Whether by accident or design, Moro has helped change the course of Brazil’s political history already. His continued pursuit of former President Lula – the single politician popular enough to reverse it – on a flimsy charge without material evidence, which has been admonished by Brazilian legal scholars and the international legal community alike, now threatens democracy further, with the clear 2018 front-runner facing a decade in jail, with a dangerous precedent set.
Whatever theoretical long-term advantages Lava Jato was supposed to bring, with Temer’s Brazil institutionally and morally adrift, Government decision making processes are increasingly captured with the unholy trinity of bribery, blackmail and violence.
Now imagine if you will that Moro was a Prosecutor-Judge (if such thing existed) from the United States and his training, fellowship and collaboration was with Russia. US media, and the that of the Anglosphere at large, would go into meltdown. It would gift Democratic pundits far more clear examples of collusion and interference than anything so far produced out of the red mist called “Russiagate”.
The emergence of more evidence is inevitable, but it can already be established on the basis of what is available that despite denial and obfuscation, Sérgio Moro has, in collaboration with various wings of the US Government and its expanded apparatus, aided the removal of an elected President, convicted a former President, and future candidate – all of the same party – and with that significantly contributed to a change in Brazil’s political direction, away from social democratic, mildly redistributive developmentalism, and towards discreet re-colonisation as authoritarian client state or neoliberal viceroyalty. This comes combined with a new US Military presence on Brazilian territory which was simply unthinkable just a few years ago.

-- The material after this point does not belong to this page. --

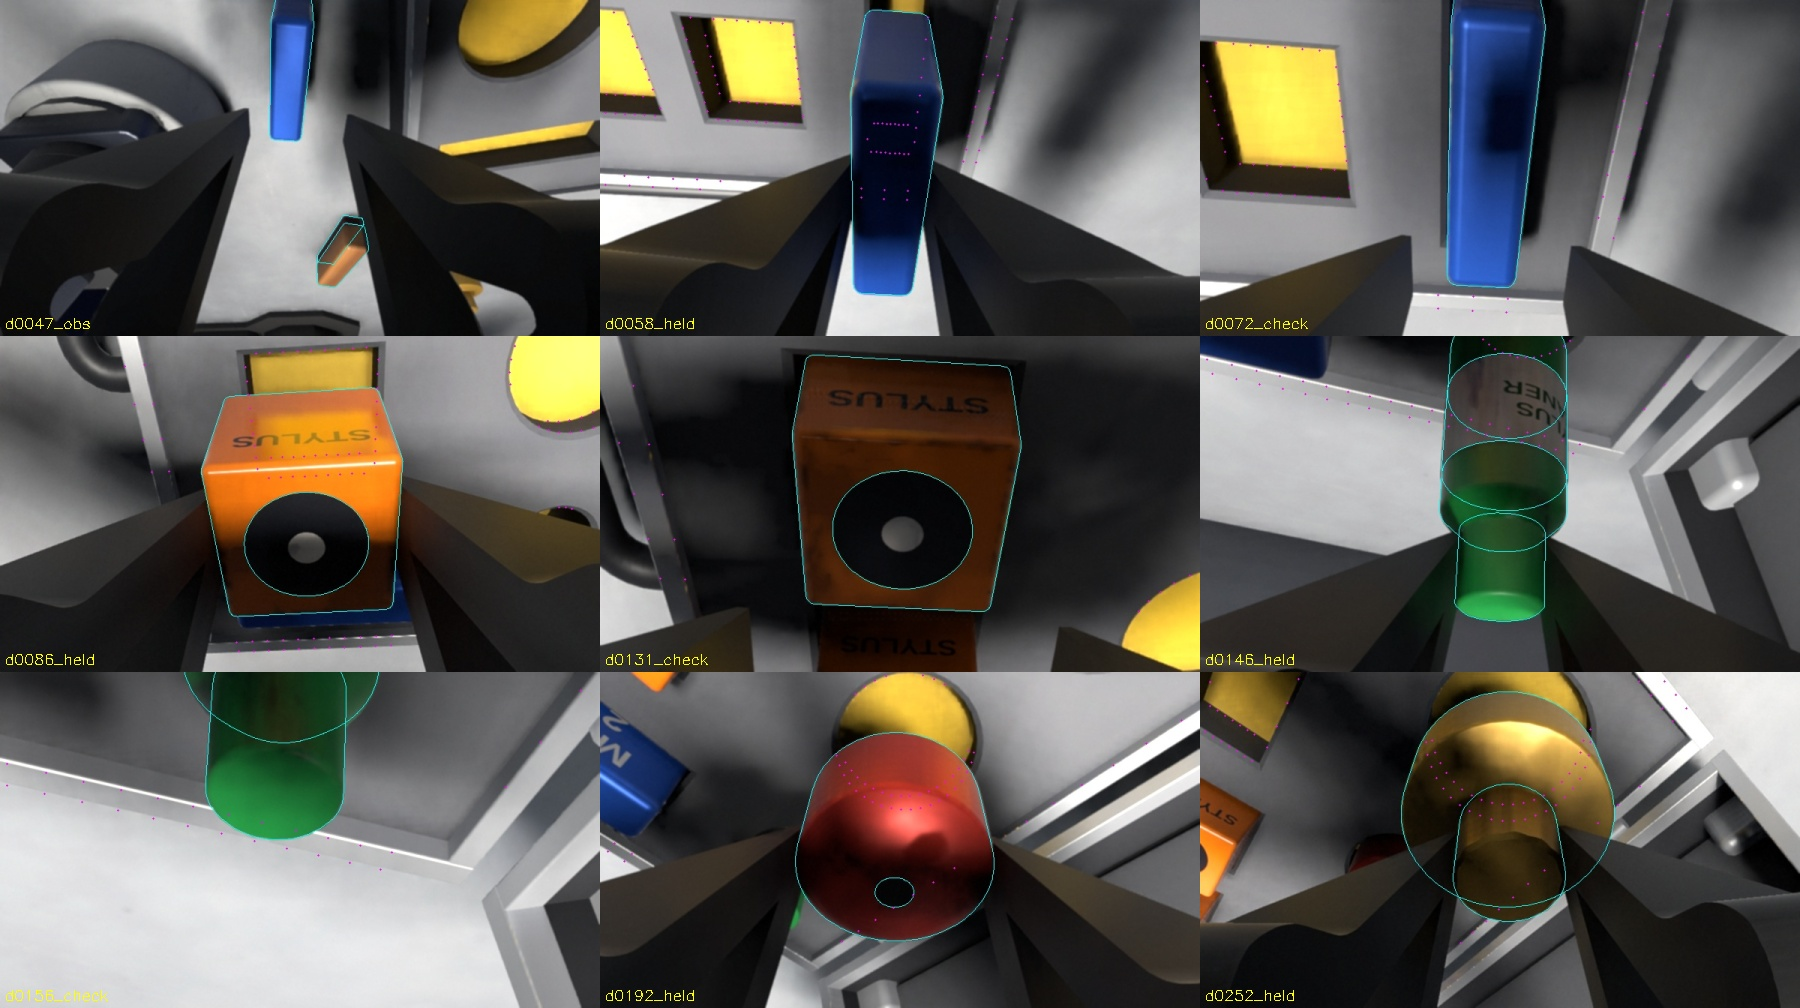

While transnationals scramble for its riches, delivered to them by an entreguista elite whom in his seminal ‘Open Veins of Latin America‘ Eduardo Galeano christened the “commission-agent bourgeoisie”, ordinary Brazilians go about their daily business unaware that they are now akin to a population on the losing side of a kinetic war. Post-coup recipient of military honours, Moro, is planning a move to the United States once the Lava Jato investigation is concluded.
What on earth would Rachel Maddow and the rest make of all that.